Marcada pela presença de morros, Três Carneiros conta com vias estreitas, por onde se espremem ônibus, automóveis particulares e pedestres. “Além da velocidade alta dos carros, ainda tem muito motoqueiro que empina moto. Lá em cima, no terminal, mais de uma pessoa foi atropelada, por causa da confusão de carro e ônibus estacionado enquanto os outros querem passar”, relata Wadja.

Escadarias

Josefa sofre de depressão e ansiedade e desistiu de sair de casa por medo da escadaria que conecta sua rua.

Foto: Júlio Gomes LeiaJá Imagens

A dona de casa Josefa Maria da Conceição, de 64 anos, também critica a situação das escadarias de Três Carneiros, responsáveis pelo acesso à maioria das ruas do local. “Quem fez esse pedaço de escadaria foi o dono da casa da frente. Aí a gente mesmo da rua contratou um pedreiro para terminar, porque ela era toda feita de barro. Mesmo assim, os degraus são tão grandes que a pessoa precisa subir de ‘quatro pés’ e também não tem um corrimão para eu me segurar”, conta. O medo de levar uma queda no equipamento improvisado fez com que Josefa praticamente desistisse de sair de casa. “Tenho ansiedade e depressão. Queria sair para dar uma volta, aliviar minha mente, mas olho para cima e desisto”, lamenta.

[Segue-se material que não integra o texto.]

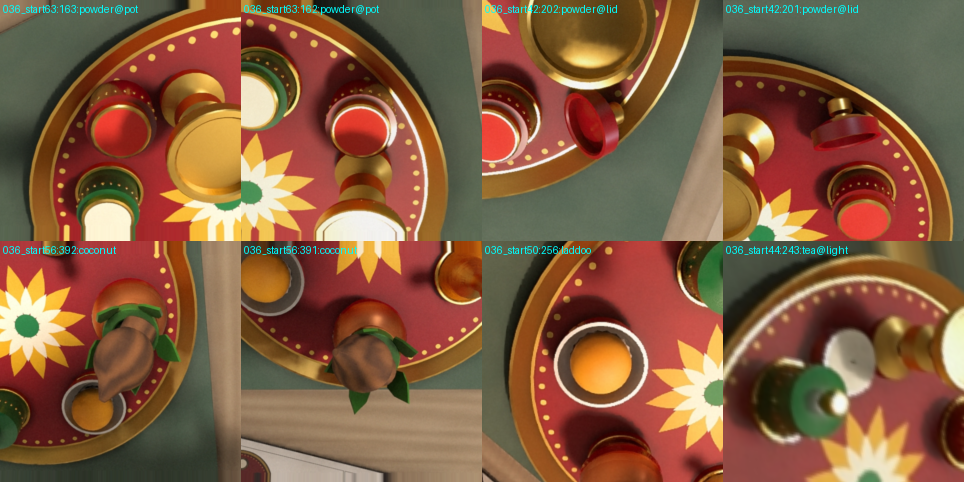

De acordo com a professora do departamento de Arquitetura e Urbanismo da Universidade Federal de Pernambuco (UFPE) Yara Baiardi, assim como a escadaria da rua de Wadja e Josefa, a maioria das escadarias do Recife foram construídas sem qualquer planejamento, pelos próprios usuários. “Cada caso é um caso. A construção da escadaria ideal depende do comprimento da escada e do tamanho do vão a ser vencido. Mais do que isso, essas escadas precisam ser pensadas com soluções para questões como iluminação, presença de rampas e drenagem urbana efetiva. Nesse último aspecto, é interessante observar que as escadas, que têm uma função de conexão, acabam servindo também para drenagem urbana”, frisa.

Escadaria da rua de Josefa e Wadja não possui calha ou espaço adequado para que a água corra.

Foto: Júlio Gomes LeiaJá Imagens

A professora menciona o exemplo das escadas hidráulicas, como boas soluções para o escoamento de água em escadarias urbanas. Podendo ser construída em paralelo à escadaria pela qual passam os usuários, a estrutura com degraus permite que as chuvas, por exemplo, sejam melhor dissipadas, sendo bastante útil em áreas de morro. “Outra iniciativa interessante seria a construção de réguas laterais para o pneu da bicicleta. Assim, o ciclista que vive em área de morro não precisa suspendê-la para descer ou subir longas escadarias. As réguas existem, por exemplo, em Copenhague, na Dinamarca”, ressalta.


Para Baiardi, mais do que revitalizar, é preciso ressignificar as escadarias urbanas. “É possível trabalhar com o grafite, com a comunidade, o sentimento de pertencimento ao lugar. A gente tem que começar a olhar para a rua como nossa, como algo que é de todo mundo”, afirma. A professora defende ainda que é necessário, além de revitalizar as escadarias já existentes, estimular a construção de novos equipamentos. “Eles são fundamentais, por mais que não tenham qualidade projetual e degraus confortáveis, para a micromobilidade das cidades. Essas escadarias têm uma função urbana na qualidade dos deslocamentos em áreas de morro. São articuladoras cuja ausência compromete a mobilidade dos pedestres”, completa.